本社内の牧場で報道陣と話す南部靖之・グループ代表(撮影:尾形文繁)

「メエー」と鳴くヤギに牛、豚、フラミンゴ、フクロウまで──。

人材派遣業で国内3位のパソナグループは今年8月、東京大手町の本社に牧場を開いた。9月の農業関連イベントに登場した創業者の南部靖之・グループ代表は「酪農関連の人材を育成したい」「私はいちばん多く来ているが、動物と触れ合うことで癒やされる」と語っている。

パソナが手掛けるユニークな施設はこれだけではない。この7月には体験型テーマパーク「ニジゲンノモリ」を兵庫県淡路島に開業、さらに2015年から西日本で最大規模を誇る道の駅「丹後王国『食のみやこ』」(京都府京丹後市)も運営するなど、地方創生分野に力を入れている。

見劣りする収益水準


「より『強い』パソナへ」というウェブサイトに掲載されているオアシスの提案書(記者撮影)

今後、こうした分野への挑戦は難しくなるかもしれない。

香港に拠点を置くアクティビスト(物言う株主)のオアシス・マネジメントは11月9日、「A Better Pasona」というウェブサイトを開設し、パソナ経営陣への要望書を公表。
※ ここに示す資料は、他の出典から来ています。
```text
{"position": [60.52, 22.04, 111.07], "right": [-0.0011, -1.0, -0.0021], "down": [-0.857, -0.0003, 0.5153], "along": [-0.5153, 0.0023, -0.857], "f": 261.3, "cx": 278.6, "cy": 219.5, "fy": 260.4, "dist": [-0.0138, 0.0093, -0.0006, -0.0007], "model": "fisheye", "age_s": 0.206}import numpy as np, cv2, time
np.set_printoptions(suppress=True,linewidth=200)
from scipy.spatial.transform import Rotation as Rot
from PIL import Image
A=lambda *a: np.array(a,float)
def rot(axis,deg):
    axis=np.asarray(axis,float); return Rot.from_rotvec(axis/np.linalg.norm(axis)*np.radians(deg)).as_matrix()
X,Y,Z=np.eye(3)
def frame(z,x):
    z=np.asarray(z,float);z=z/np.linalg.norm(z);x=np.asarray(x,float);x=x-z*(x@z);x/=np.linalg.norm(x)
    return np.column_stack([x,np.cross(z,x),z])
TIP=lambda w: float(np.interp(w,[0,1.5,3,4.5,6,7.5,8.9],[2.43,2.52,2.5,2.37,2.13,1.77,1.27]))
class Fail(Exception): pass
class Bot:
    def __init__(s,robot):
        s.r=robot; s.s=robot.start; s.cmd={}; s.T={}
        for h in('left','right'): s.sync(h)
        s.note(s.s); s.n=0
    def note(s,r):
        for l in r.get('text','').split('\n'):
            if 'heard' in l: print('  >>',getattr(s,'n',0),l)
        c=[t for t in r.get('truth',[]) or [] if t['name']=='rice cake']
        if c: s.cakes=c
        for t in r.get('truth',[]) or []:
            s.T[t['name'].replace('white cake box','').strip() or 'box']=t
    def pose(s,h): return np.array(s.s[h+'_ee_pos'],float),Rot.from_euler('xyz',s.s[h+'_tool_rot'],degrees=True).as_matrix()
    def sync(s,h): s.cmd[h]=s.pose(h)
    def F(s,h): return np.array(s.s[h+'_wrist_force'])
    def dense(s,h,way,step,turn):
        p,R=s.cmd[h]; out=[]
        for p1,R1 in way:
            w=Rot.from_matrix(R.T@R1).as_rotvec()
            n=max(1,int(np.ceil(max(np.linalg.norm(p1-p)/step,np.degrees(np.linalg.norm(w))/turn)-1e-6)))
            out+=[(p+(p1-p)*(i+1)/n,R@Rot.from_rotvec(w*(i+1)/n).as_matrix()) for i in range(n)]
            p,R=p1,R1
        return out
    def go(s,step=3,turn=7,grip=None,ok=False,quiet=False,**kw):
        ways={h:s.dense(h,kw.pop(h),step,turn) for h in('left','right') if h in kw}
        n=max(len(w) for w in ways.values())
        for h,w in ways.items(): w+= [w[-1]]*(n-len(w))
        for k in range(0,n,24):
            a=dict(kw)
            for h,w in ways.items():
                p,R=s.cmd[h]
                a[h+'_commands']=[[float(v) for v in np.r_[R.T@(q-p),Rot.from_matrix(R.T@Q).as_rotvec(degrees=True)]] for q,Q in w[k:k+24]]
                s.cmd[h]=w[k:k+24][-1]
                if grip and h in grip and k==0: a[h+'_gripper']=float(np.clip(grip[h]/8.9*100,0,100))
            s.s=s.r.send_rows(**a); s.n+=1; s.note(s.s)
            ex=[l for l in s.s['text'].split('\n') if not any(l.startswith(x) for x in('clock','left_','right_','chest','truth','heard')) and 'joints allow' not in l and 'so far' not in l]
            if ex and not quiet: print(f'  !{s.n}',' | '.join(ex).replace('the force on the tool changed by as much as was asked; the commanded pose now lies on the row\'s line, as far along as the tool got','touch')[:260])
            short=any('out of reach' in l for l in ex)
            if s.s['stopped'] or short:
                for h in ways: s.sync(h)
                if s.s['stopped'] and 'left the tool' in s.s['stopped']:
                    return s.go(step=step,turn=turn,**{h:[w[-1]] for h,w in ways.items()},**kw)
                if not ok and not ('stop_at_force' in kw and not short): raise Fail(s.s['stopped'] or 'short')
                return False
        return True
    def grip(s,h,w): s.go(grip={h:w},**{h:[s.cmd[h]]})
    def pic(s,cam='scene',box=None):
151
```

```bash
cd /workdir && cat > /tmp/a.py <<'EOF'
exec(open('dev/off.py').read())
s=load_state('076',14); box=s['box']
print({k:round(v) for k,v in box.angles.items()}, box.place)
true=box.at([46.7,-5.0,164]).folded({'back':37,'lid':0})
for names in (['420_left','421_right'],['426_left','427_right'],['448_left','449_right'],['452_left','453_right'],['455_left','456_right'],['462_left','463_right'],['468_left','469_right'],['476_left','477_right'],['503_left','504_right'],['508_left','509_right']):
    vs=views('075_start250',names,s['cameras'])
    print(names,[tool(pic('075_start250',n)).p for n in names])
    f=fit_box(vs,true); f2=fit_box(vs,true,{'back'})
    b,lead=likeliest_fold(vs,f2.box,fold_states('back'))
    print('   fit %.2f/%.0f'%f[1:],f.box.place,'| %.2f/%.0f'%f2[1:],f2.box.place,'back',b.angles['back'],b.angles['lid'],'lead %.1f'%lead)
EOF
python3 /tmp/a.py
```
経営資源の再配分やコスト管理の強化、ガバナンスの刷新といった内容を要求した。

レポートの作成にかかわったオアシスの紫垣拓也アナリストは「人材派遣事業や買収会社の利益率が低く、間接費が膨大すぎる」「理念は尊重するがテーマパークの建設などは度を超えている」と指摘する。

パソナの営業利益は2017年5月期に44億円、営業利益率は1.6%と、業界上位のリクルートホールディングスやパーソルホールディングス(旧テンプHD)に大きく見劣りする。

しかも上場子会社で福利厚生代行のベネフィット・ワンが58億円(2017年3月期)を稼ぎ出しており、時価総額はベネフィットがパソナの約3倍もある。


オアシスはこれまで任天堂や京セラ、パナホームといった会社に対して、要望書を公表。会社側に一部の要望を受け入れさせた実績がある。

市場はオアシスの提案を好感し、株価は11月8日終値の1628円から、11月9日には年初来高値となる1838円を記録。ただ、11月15日にはほぼ公表前の水準に戻っている。

全社経費の中身にメス?

会社側はオアシスの提案に対し、「株主の意見として真摯に受け止めたい」と言及するにとどまっている。

オアシスの現在の持ち株比率は4.8%。一方で南部代表はパソナ株の44%を保有するため、オアシス側がこうした内容の株主提案を行っても勝ち目は薄い。


当記事は「週刊東洋経済」11月25日号 <11月20日発売>からの転載記事です

とはいえ、経営改善のためには「少数株主として、会計帳簿閲覧権を行使する準備を進めている」(紫垣アナリスト)。

今後、オアシスが同業他社に比べて多すぎると分析する全社経費について調査を進めた場合、会社側も対応せざるをえない状況となる可能性もありそうだ。